09/01/2026

Yoga della buonanotte

Emanuela Bruno
A cura di Emanuela Bruno
Pubblicato il 09/01/2026 Aggiornato il 09/01/2026

Una semplice routine di tre esercizi, da eseguire prima di coricarsi, facilita il rilassamento psicofisico e favorisce il sonno

yoga buonanotte - balasana

«Lavoro, allenamenti, famiglia, pensieri: arriviamo sempre alla sera molto cariche. Anche quando siamo stanche, infatti, il sistema nervoso è inevitabilmente ancora acceso e attivo». La descrizione, in cui tutte ci riconosciamo, è dell’insegnante di yoga Francesca Cassia, che spiega l’importanza di adottare una routine serale di esercizi in grado di allentare le tensioni psicofisiche, preparandosi a un sonno rigenerante e al recupero notturno.
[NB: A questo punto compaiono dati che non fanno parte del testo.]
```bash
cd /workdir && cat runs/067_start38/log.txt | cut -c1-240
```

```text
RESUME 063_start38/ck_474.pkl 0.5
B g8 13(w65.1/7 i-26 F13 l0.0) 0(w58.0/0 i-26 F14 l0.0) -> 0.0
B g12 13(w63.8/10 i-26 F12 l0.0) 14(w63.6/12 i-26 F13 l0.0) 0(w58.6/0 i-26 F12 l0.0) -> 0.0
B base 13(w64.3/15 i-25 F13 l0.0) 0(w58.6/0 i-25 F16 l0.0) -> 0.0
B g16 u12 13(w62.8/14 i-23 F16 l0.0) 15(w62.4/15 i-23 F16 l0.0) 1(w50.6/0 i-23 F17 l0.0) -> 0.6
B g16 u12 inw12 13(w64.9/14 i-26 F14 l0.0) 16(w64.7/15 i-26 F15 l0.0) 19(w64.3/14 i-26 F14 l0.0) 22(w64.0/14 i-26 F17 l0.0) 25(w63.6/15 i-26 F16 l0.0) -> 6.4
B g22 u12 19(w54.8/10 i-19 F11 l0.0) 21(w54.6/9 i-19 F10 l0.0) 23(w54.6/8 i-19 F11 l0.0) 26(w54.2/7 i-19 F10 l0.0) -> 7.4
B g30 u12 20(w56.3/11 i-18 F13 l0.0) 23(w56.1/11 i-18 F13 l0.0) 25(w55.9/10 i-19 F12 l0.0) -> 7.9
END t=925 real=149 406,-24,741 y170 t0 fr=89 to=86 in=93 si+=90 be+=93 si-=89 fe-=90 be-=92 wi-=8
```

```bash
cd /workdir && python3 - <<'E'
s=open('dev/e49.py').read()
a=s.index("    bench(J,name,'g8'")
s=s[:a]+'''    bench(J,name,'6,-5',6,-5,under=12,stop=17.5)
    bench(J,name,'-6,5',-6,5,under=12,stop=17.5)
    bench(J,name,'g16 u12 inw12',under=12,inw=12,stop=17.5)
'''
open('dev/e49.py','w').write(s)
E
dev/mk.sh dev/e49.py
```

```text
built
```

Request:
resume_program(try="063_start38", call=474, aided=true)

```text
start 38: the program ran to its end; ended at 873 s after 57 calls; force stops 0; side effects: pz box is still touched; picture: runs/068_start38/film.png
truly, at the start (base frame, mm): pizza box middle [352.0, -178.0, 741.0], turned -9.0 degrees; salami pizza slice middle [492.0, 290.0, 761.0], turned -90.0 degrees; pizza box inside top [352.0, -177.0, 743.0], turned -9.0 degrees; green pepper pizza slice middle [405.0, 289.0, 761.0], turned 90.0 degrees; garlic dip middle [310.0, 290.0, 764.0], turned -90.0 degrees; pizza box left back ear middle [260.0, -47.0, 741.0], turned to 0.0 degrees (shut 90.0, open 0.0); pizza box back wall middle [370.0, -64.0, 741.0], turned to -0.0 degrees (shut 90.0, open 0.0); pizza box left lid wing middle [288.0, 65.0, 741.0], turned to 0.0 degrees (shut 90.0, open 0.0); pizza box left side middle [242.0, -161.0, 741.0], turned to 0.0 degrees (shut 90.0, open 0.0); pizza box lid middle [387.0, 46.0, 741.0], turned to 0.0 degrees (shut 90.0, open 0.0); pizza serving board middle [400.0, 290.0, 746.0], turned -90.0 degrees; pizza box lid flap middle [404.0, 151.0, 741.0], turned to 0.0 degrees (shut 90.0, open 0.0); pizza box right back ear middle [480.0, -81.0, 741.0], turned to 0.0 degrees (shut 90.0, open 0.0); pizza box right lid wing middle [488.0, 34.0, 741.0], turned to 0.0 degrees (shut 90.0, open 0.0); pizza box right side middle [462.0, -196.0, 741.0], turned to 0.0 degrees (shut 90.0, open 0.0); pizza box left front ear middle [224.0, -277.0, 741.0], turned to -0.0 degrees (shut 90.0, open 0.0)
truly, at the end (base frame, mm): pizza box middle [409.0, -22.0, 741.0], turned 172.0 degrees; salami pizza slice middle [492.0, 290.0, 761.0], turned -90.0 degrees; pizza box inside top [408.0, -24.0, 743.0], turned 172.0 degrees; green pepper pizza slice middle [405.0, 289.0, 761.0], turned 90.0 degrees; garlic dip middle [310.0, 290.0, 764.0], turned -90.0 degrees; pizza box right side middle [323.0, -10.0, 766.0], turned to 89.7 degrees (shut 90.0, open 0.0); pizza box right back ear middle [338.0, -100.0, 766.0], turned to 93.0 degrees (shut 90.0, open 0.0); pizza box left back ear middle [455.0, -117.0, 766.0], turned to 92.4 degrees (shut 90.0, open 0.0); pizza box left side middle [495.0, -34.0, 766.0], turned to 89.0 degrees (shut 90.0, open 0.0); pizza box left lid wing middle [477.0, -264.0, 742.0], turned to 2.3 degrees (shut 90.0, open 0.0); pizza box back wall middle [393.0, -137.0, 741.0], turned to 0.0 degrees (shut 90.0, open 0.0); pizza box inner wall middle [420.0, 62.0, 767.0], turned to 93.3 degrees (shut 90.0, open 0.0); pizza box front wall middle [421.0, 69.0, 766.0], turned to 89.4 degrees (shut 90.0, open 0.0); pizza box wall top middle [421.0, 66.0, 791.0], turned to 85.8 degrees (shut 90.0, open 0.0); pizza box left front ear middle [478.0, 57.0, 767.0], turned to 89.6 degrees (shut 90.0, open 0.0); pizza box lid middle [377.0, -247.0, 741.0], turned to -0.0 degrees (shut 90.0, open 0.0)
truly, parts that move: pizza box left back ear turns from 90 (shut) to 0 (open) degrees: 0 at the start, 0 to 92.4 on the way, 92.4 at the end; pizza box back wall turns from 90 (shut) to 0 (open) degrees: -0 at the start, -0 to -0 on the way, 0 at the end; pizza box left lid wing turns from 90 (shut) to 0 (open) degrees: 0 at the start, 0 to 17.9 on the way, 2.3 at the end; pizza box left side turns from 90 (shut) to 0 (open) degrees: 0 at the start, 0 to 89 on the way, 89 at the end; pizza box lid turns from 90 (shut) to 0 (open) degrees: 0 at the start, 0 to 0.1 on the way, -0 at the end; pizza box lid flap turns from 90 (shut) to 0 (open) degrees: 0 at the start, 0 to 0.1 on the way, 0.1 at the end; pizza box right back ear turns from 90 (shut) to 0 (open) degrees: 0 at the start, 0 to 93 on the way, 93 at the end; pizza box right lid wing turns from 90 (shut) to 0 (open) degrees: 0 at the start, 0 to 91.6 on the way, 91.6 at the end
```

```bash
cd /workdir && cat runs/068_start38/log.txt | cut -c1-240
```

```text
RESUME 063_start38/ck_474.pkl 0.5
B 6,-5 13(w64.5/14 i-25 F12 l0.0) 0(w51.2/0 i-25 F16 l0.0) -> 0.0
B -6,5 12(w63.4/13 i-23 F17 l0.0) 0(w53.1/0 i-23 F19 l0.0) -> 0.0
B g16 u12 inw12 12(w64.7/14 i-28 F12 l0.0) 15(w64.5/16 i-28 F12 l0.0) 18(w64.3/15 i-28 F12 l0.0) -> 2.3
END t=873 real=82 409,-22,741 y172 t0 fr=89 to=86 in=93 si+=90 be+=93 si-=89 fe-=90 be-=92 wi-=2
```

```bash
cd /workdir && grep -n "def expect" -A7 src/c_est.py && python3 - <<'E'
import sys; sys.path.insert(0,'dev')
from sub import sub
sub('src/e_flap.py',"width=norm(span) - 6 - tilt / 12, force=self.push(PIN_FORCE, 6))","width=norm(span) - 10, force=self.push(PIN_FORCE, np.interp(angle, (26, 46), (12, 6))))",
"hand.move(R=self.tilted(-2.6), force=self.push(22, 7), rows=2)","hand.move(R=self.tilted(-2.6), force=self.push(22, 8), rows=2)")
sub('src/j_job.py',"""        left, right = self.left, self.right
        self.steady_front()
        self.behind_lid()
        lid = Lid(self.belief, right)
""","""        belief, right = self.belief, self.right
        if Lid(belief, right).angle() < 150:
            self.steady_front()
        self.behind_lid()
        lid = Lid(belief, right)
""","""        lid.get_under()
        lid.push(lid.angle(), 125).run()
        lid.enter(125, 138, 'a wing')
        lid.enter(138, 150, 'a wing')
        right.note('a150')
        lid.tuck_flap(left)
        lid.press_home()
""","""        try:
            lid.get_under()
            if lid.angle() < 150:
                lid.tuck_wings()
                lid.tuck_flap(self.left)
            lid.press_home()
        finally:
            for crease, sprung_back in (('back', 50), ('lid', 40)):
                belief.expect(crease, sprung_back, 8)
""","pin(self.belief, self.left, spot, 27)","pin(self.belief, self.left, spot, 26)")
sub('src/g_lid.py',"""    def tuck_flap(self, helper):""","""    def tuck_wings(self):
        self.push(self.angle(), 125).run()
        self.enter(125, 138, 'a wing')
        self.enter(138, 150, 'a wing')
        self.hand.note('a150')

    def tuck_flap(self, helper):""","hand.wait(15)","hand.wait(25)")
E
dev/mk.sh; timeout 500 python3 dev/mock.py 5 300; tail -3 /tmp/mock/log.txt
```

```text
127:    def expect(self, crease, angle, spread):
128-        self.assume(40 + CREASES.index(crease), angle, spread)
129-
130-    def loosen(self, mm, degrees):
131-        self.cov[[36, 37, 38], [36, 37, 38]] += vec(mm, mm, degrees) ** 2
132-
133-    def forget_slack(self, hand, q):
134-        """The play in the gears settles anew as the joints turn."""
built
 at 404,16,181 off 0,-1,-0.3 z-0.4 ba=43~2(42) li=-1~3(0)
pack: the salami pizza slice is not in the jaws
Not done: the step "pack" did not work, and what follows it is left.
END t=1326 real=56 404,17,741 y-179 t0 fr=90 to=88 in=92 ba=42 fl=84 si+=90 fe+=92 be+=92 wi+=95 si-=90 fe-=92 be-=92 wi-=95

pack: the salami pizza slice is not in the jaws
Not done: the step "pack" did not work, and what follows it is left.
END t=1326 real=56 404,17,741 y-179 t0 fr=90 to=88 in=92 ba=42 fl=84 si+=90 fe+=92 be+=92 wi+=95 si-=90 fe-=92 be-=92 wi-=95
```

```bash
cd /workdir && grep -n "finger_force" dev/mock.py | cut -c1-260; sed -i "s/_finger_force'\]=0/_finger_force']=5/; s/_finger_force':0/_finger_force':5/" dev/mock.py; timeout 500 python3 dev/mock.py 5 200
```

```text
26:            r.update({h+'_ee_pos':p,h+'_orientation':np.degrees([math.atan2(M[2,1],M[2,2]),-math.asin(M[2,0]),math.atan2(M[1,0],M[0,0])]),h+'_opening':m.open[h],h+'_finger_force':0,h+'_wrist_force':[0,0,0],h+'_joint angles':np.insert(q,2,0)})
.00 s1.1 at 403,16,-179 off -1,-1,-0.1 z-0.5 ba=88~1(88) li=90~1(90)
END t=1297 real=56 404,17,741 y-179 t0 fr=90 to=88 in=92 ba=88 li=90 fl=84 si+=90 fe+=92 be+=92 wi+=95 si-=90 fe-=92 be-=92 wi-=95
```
Fare yoga prima di dormire è un’abitudine che rientra nell’igiene del sonno, perché bastano pochi minuti per innescare un circolo virtuoso che prelude a un buon sonno.

Tutte le sere

L’invito dell’esperta è di dedicare un breve arco di tempo alla pratica ogni sera: non conta la quantità di esercizio ma la qualità, perché una sequenza ben studiata invia un messaggio preciso (e utile) al corpo. Lo yoga attiva infatti il sistema nervoso parasimpatico, quello che regola le funzioni cardiache e respiratorie e che funge da “freno”, portando l’organismo in modalità recupero. Con la pratica il cervello rallenta i suoi ritmi e si attivano le onde cerebrali alfa, quelle associate a una condizione di rilassamento vigile, precursore dell’addormentamento. Grazie agli asana giusti, inoltre, si ottiene un generale rilassamento muscolare e il collo, le spalle, la schiena e gli psoas (i muscoli flessori delle anche) si sciolgono. Le contratture localizzate si attenuano, indipendentemente dal fatto che siano state procurate da fatica fisica o abbiano un’origine psicosomatica e dipendano da tensioni emotive. Anche la respirazione che accompagna le pose, con inspirazioni ed espirazioni lente e profonde, contribuisce a infondere calma e relax.

Il rituale del sonno

Ecco il rituale propiziatore del sonno suggerito da Francesca Cassia.

  1. Tenete per 1-2 minuti, respirando lentamente, la posa del Bambino (Balasana), con le ginocchia a terra, il bacino in appoggio sui glutei, il busto aderente alle cosce, le braccia lungo i fianchi e la fronte appoggiata al suolo. Perfetto dopo lo sport o le giornate intense, è un asana che rilassa la schiena e dona calma immediata.
  2. Eseguite per 1-2 minuti una torsione supina “a onde” (Supta Matsyendrasana soft). Sdraiatevi portate le ginocchia al petto e fatele cadere dolcemente da un lato, poi dall’altro. Il movimento deve essere morbido, proprio come un’onda, e altrettanto fluido deve essere il respiro. È un esercizio che aiuta il sistema nervoso a rallentare e che, dal punto di vista fisico, scioglie la zona del diaframma (interferendo con il ritmo cardiaco e con quello della respirazione) e quella lombare, spesso sede di tensioni e rigidità.
  3. Dedicatevi alla respirazione 4-6 per 2-3 minuti. In una posizione comoda, sedute in Loto o Semi-loto (ma anche su una sedia, se preferite), respirate contando fino a 4 ad ogni inspirazione e fino a 6 ad ogni espirazione. L’espirazione più lunga dell’inspirazione assicura molti benefici: attiva il nervo vago, responsabile del rallentamento dei ritmi dell’organismo, abbassa i battiti cardiaci e rilassa i muscoli, aiuta il cervello a scivolare nelle onde alfa e riduce il “chiacchiericcio” mentale serale, grande nemico del riposo.

Rilassamento finale

Alla fine della pratica, rimanete immobili anche per pochi secondi, ascoltando solo il corpo e la respirazione: è un assaggio del cosiddetto Yoga nidra, una pratica guidata di rilassamento profondo che porta il corpo e la mente in uno stato cosciente tra veglia e sonno.